Nebraska lawmakers advanced a bill Monday aimed at giving parents a bigger say in what schools can teach their children, while a more controversial measure on the same subject remains waiting in the wings. 

The Legislature’s Education Committee voted 7-0 in an executive session to advance LB71 to the first of three rounds of floor debate. Sen. Justin Wayne of Omaha was present but did not vote.

LB71, introduced by committee member Sen. Rita Sanders of Bellevue, would require that public schools disclose instructional materials to parents and allow parents to request that their child be excused from certain lessons or activities. The bill is co-sponsored by four fellow Republican lawmakers on the committee — Sens. Joni Albrecht, Tom Briese, Lou Ann Linehan and Dave Murman. 

Murman has introduced a similar bill (LB374), which he described as a more comprehensive version of LB71. Dubbed the “Parents’ Bill of Rights and Academic Transparency Act,” LB374 would give parents access to review all learning materials their school uses, and give parents an opportunity to object and withdraw their students from lessons or activities in which materials are used that conflict with the “parent’s firmly held beliefs, values, or principles.”

Though he voted to advance LB71, Murman said that doesn’t mean he has given up on his bill.
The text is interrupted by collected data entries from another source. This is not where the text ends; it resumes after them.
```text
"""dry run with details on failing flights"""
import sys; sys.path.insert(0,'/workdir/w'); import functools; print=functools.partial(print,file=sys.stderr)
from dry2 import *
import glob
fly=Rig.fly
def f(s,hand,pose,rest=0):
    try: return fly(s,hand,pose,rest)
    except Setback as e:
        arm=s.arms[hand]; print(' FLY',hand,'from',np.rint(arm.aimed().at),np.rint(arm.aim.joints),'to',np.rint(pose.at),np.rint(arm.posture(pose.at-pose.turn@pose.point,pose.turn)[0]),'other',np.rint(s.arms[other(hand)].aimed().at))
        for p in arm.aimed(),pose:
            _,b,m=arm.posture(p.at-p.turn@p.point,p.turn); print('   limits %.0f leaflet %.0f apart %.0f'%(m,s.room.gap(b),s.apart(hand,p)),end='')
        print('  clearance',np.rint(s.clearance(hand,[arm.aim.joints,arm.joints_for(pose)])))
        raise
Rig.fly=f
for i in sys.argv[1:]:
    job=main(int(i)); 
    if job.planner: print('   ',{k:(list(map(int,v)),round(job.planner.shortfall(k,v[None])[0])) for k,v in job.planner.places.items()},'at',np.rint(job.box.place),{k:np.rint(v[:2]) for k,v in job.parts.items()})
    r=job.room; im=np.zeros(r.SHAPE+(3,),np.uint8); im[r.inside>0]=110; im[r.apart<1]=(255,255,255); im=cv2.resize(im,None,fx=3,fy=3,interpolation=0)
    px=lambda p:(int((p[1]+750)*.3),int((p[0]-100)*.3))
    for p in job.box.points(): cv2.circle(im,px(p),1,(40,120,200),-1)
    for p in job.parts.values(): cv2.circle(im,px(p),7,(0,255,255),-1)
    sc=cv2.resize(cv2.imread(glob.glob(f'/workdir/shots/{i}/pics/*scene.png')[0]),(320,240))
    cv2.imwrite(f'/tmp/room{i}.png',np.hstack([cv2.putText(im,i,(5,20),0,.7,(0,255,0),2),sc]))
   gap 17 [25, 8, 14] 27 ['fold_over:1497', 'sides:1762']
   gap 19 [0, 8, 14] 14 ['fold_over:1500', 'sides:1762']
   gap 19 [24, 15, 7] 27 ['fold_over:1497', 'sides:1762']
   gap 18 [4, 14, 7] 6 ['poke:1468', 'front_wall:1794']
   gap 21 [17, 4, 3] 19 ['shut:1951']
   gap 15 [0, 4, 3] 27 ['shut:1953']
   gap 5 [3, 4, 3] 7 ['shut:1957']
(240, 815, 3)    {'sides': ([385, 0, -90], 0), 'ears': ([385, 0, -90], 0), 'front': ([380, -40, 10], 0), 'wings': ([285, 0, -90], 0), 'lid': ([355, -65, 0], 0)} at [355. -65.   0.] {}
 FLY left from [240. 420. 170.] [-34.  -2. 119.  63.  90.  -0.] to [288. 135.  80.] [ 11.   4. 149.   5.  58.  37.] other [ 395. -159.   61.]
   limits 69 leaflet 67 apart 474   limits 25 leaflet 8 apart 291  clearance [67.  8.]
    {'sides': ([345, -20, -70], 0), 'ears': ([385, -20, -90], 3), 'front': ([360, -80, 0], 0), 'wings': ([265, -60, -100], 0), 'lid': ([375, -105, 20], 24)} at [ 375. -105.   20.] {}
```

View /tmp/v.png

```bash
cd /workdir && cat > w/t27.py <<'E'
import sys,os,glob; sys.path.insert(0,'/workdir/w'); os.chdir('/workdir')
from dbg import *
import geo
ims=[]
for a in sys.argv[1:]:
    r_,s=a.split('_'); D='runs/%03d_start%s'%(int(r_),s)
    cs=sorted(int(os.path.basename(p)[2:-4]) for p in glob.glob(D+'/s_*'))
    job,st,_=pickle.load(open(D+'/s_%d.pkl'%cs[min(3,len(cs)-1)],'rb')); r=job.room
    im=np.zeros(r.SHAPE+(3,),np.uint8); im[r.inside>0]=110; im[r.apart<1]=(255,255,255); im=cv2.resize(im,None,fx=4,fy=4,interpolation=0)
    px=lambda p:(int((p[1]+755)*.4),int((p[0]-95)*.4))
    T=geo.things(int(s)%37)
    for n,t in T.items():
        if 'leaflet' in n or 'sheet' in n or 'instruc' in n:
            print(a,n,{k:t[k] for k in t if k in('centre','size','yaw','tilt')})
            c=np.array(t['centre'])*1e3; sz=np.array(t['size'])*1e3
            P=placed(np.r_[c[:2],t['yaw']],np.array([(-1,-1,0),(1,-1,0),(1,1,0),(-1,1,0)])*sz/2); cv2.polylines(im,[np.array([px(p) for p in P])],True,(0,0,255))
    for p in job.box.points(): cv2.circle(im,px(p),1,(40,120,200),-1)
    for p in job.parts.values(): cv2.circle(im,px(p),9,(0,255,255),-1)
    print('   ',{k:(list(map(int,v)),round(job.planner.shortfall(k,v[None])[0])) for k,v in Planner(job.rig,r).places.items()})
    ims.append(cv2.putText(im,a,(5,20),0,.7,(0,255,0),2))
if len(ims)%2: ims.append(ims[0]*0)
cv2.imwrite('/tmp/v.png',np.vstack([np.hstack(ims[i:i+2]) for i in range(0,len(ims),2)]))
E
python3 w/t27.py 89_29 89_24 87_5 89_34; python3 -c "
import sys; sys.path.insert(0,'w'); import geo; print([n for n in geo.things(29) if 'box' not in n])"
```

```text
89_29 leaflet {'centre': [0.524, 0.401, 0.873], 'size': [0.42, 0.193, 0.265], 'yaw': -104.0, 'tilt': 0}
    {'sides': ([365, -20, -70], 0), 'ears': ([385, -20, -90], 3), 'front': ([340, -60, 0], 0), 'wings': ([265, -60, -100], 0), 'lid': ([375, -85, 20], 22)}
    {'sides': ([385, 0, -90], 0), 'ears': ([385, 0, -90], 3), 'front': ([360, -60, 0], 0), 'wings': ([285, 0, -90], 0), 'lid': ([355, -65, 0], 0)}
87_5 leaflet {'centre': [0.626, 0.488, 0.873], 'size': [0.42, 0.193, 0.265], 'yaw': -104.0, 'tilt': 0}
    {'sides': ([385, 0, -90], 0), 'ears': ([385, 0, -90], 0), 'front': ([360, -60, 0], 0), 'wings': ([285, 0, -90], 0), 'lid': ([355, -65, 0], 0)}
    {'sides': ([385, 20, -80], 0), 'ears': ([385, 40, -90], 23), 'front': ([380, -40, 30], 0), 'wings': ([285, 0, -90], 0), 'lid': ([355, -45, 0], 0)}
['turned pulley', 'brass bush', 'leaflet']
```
He said the committee is still in discussions, and LB374 could possibly be merged with another measure that is being considered as one of the Education Committee’s priority bills this session. 

The bill that advanced Monday does not touch on several subjects in LB374, including language that critics have argued is related to the nationwide debate on critical race theory.

Murman denied that claim at the public hearing on his bill in January. Still, LB374 would prohibit instruction that promotes that members of a specific race are “inherently inferior or superior,” or “bear collective guilt and are inherently responsible for actions committed in the past by other members of the same race.”

LB374 also would ban what Murman described as “data mining,” which he said refers to school surveys and questionnaires that ask personal questions, such as requesting students define their sexual orientation or gender identity.

If a school is found to violate the regulations set in LB71, it could affect the school’s accreditation. In comparison, LB374 would allow a parent, student or teacher to sue the school if they believe it has violated the bill’s regulations. Murman’s bill also would let parents submit a complaint to the Nebraska Department of Education if the school refuses to remove library content parents deem inappropriate.

Before she voted in support of advancing LB71, Sen. Danielle Conrad of Lincoln clarified that a collection of minor amendments Murman introduced on the bill were meant as a protective tool against a potential filibuster, and not a “Trojan horse” to add his LB374 to the legislation. 

Other bills that advanced out of the committee Monday were: LB222, which would prohibit state colleges from inquiring about a prospective student’s criminal history or juvenile record as part of their admissions process; and LB455, which would appropriate roughly $1.1 million for a grant program aimed at creating and distributing a children’s periodical for classroom use.